Don't Play The Child Card With Me

Don't get me wrong: Often it's okay to play the Child Card. But don't abuse it. Don't think that because life is so difficult for you as a parent, non-parents are obliged to make your life easier. I'll let you decide the date and place we meet. I won't comment on you turning up an hour late. But it's because I'm being nice, not because I owe it to you.

Pets at Home recently announced that they'd give a day of 'peternity leave' to help people settle in their new pets. This makes a move in the right direction: it acknowledges that there can be good reasons for leniency at work beyond those to do with children.

Parenting is hard. Every moment of your time is swallowed up by the little person whose existence depends on you. That's why (at least for the moment), I've exercised my right to reproductive liberty by choosing not to become a parent. My time is too full of other things: things I enjoy and things I want to achieve. So, why should I have to suffer as a result of other people's reproductive choices?

Most pregnancies in the developed world are planned: people know what they are letting themselves in for, and decide to go for it anyway because of the 'joys of parenthood'. As a nation, we place high value on reproductive liberty: most of us agree that contraception should be freely available, and most would view it as oppressive if the government were to make policies that incentivised having only one child. But what we seem to have forgotten is that with freedom, comes responsibility. People need to be held individually responsible for the decisions that they make about whether to have children.

But this isn't how the status quo is operating. Instead, the burdens of parenthood are seen as a collective responsibility. I, as a childless person, must make sacrifices to compensate parents for the difficulties that they are enduring. You see this in the special weight that child-related reasons carry when decisions are being made. Attending a child's nativity play is viewed as a better reason for an afternoon off than spending time with a friend who is feeling low.

A lot of the time, using the Child Card is perfectly legitimate. Having children disproportionately burdens women, and is a major factor in maintaining the gender pay gap (women in the UK earn around 18% less than men). It's absolutely right that more needs to happen at the level of workplace policy to make it feasible for parents to continue to progress their careers after having children. I'm happy with the Child Card being played as an argument for flexible working hours and part-time positions. But these options should be available for non-parents in difficult circumstances too.

The Child Card is often being abused, being used in situations where gender equality arguments simply aren't relevant, or where the excuse isn't about meeting the child's needs.
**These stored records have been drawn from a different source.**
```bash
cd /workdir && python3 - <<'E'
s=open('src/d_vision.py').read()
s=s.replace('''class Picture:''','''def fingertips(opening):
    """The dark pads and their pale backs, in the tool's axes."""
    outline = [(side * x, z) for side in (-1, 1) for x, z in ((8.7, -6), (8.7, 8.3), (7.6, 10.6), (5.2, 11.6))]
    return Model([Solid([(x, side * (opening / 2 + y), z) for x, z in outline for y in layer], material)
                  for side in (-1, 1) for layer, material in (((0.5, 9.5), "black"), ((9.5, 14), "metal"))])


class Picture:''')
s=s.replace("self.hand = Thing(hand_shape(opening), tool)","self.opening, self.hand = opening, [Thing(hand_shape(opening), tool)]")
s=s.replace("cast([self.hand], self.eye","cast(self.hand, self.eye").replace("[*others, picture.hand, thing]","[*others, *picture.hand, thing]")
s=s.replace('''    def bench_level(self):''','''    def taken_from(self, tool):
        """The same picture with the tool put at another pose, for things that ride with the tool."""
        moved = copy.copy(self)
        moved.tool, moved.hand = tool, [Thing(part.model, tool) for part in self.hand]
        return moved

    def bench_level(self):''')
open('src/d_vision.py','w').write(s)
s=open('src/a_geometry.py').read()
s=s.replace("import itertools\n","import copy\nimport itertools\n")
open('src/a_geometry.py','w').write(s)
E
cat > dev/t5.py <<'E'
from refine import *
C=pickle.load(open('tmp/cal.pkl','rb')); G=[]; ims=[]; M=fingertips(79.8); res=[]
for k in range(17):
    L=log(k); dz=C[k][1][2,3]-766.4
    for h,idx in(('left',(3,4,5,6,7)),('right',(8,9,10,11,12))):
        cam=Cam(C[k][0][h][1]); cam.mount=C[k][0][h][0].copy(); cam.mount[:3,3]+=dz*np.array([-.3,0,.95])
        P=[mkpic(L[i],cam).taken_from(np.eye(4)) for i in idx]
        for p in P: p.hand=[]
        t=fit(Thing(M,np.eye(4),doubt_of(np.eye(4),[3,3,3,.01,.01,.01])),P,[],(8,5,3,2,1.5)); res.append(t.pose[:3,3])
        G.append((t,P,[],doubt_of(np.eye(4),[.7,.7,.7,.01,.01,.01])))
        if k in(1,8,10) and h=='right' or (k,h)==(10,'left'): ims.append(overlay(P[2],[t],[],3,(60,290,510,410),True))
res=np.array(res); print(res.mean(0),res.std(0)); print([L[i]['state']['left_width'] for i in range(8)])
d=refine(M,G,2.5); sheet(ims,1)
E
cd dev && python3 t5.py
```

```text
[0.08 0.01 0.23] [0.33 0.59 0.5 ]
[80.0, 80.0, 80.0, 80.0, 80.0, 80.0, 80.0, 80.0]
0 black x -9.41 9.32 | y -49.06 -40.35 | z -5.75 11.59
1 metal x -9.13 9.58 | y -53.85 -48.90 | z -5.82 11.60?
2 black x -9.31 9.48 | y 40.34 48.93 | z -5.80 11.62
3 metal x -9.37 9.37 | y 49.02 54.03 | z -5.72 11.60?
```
Recently a group of us (all women) were deciding on a date for a meeting. We'd already established that this needed to be on a day when the mother had childcare. That's fine. But even after this, the mother still had greater bargaining power and chose the date, justified by how difficult her life had become - as if the lives of the rest of us were a breeze, and that this terrible burden had involuntarily been imposed on her. This is like expecting to be waited on hand and foot through a hangover. If your friends and colleagues are nice, they'll go easy on you. But you don't deserve this special treatment.

You might protest that parents are performing a service to society by bringing up children, and so non-parents have a collective responsibility to make parents' lives easier. According to parent Kyle Smith, "Non-parents should fetch us lattes daily and offer to do light housekeeping", since "Parents make the critically necessary sacrifice without which society would collapse".

It's true, society would collapse if there were no more children - but that doesn't mean we need reproduction to continue at the current rate, contributing to overcrowding schools and hospitals. Instead, perhaps the rewards should be for those of us overcoming our reproductive urges and putting less strain on public services. And if we're concerned with rewarding people for good deeds to society, let's give people time off for charity and community work.

In any case, I don't know any parents who decided to have children as a sacrifice for the greater good of society. They did it because it's something that they wanted to do for themselves. Why get rewarded for something you were going to do anyway?

Don't get me wrong: Often it's okay to play the Child Card. But don't abuse it. Don't think that because life is so difficult for you as a parent, non-parents are obliged to make your life easier. I'll let you decide the date and place we meet. I won't comment on you turning up an hour late. But it's because I'm being nice, not because I owe it to you.